School… very possibly…

This has been on my mind for a while now.  I’ve actually filled out a lot of paperwork and am moving forward with going back to school.  I have sent in my financial aid forms and my application.  I don’t know if I will get enough to go or get accepted to the college.  I don’t know if I really want to be the old lady in the classes.  I’ll be looking at a second and possibly a third bachelor’s degree in English Writing and English Book Publishing and Editing.
Here’s what I do know.  I want to learn more.  I want to fine tune my writing and editing skills.  I’d like to be a better writer.  Will it help me to get published?  I haven’t a clue.  I’ll have to take at least two classes (6 credits) to be considered part time.  When I look at the schedule of classes though, I want to take eight or ten of them.  This of course would be WAY more than a full load. 
Here I am 47 years old and considering going back to school.  This almost seems foolish.  I’m not getting a degree that will further my ability to make money in my day job.  It might help with my writing business but there is no certainty about it. 
There are tax advantages to going to school.  I’ll get a tax credit for being a part time student.  If I wanted to I could defer my student loans (not going to happen I don’t think). 
I think between the two degrees there are about 14 – 18 classes I would have to take.  If I take two classes a semester, it will take 7-9 semesters which is about four years.  If I get student loans I could put money aside and take summer classes which would decrease the amount of time I would be in school. 
Then there is the social factor.  I’m not all that interested in the socializing or even the group work of going to school.  I think this is the part that worries me the most.  It is hard for me to think about being in classes with a lot of other people.  I have to try to remember names and get along with everyone.  I’m not sure at this stage in my life I want to play nice with others.
I have a lot to think about before I make my decision.  There is still information I need.  I have to finish off my application process.  I have to see about financial aid.  There is a lot to do and what if after all this work I don’t get accepted or get the money needed?  Will I be disappointed?  Am I crazy?

School or not

Recently I was wandering through a college catalog looking for information for my daughter.  Now I’ve wandered through college catalogs a lot.  I almost always look at what classes are offered in English and Writing.  I look, I dream, I move on. 

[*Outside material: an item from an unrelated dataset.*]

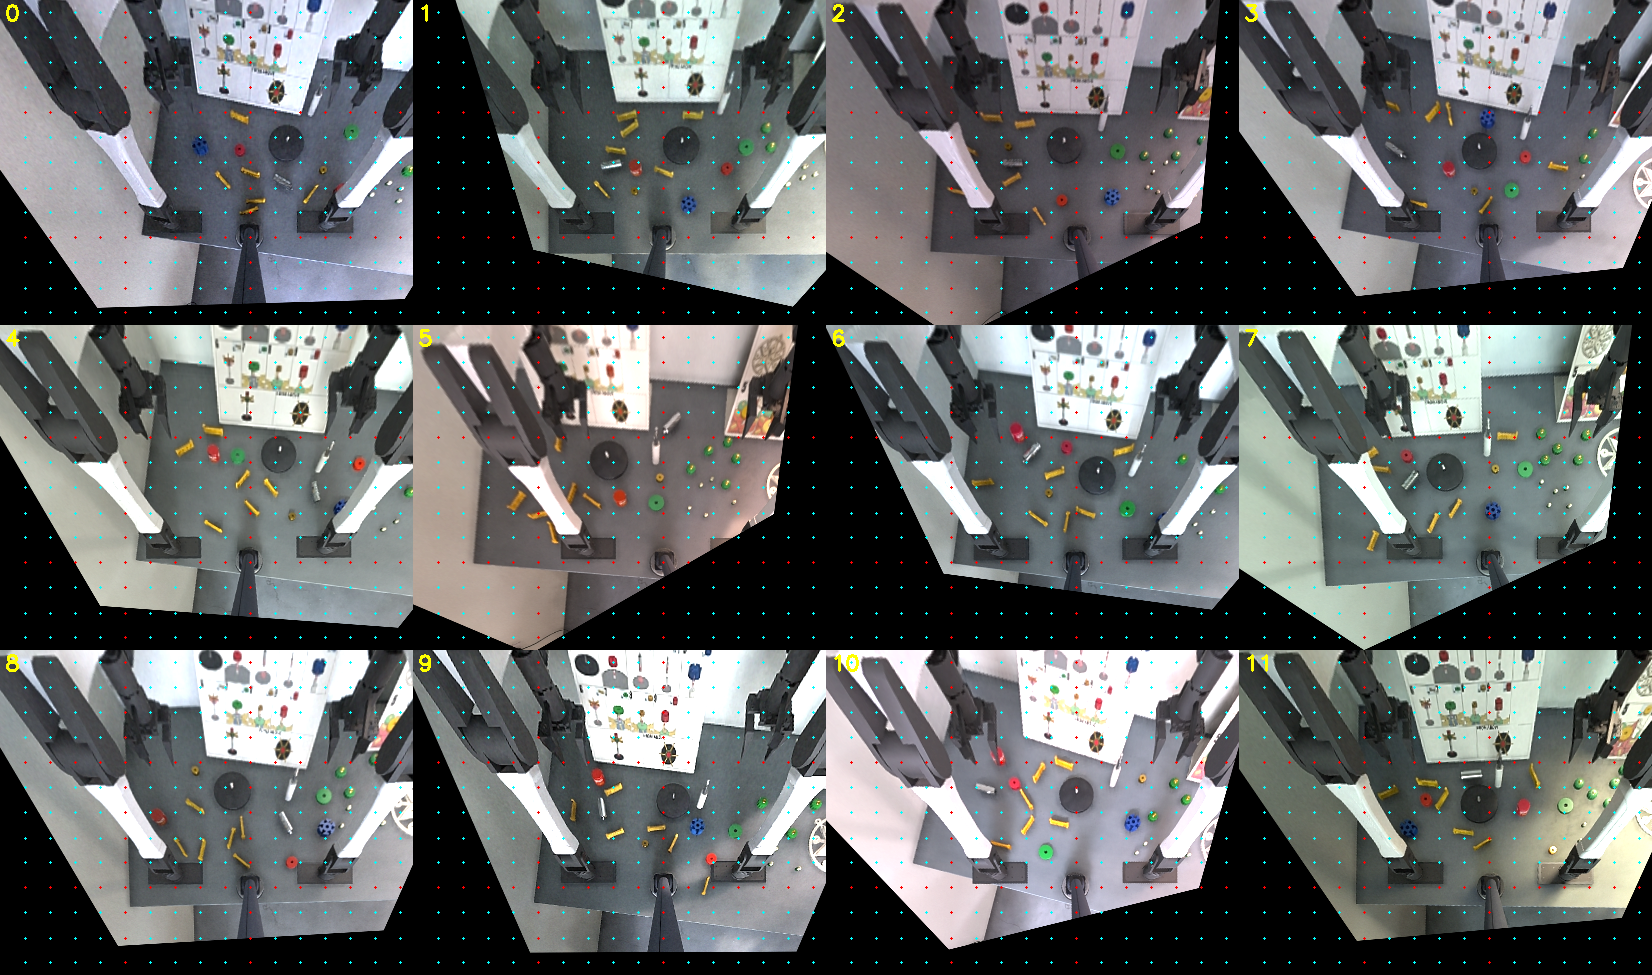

However, I’m working at the University now.  I looked at the classes for a degree or two.  These sounded interesting.  There is a big part of me that says, “What are you thinking?  You are too old, fat, settled, poor… and a whole lot more to go back to school.”

Then there is that other voice – you know the one – the one that says I double dare you.  Well of course you can’t pass up a double dare.  So being an intelligent researcher – I start looking at the requirements.  Now this is my alma mater so I did my first degree there.  I looked around and there really are a number of classes I would like to take but one class is nearly $1000.  But they have a creative writing, poetry, fiction, screen writer classes that all sound very interesting.

All of this looking and thinking brought up a lot of questions.  I don’t like not knowing stuff.  It frustrates me.  I talked to people and have all this information floating around in my head.  My first degree would allow me to go back and get a second major without having to do anything more than take the classes I want.  However, no financial aid would be available to me. 

If I decide to get a BA or BS then I could get financial aid.  However, I would either have to take a lab science class (yuck) or a year of languages (double yuck).  I’m not good at any of them.  Zoology I got a B and German I got a D.  My mind is saying nope – shouldn’t do this.

Yet the email with all the information sits in my inbox and I can’t delete it.  Do I want to be the oldest student in the classes?  Do I want to deal with a bunch of teenagers in these classes?  Do I want to hassle with tiny little desks?   Do I want to add another degree to my resume?  Would it still leave me time to write?  Will it help me to get published?  This definitely bears thinking about.  I guess that is the stage I’m at – thinking about it.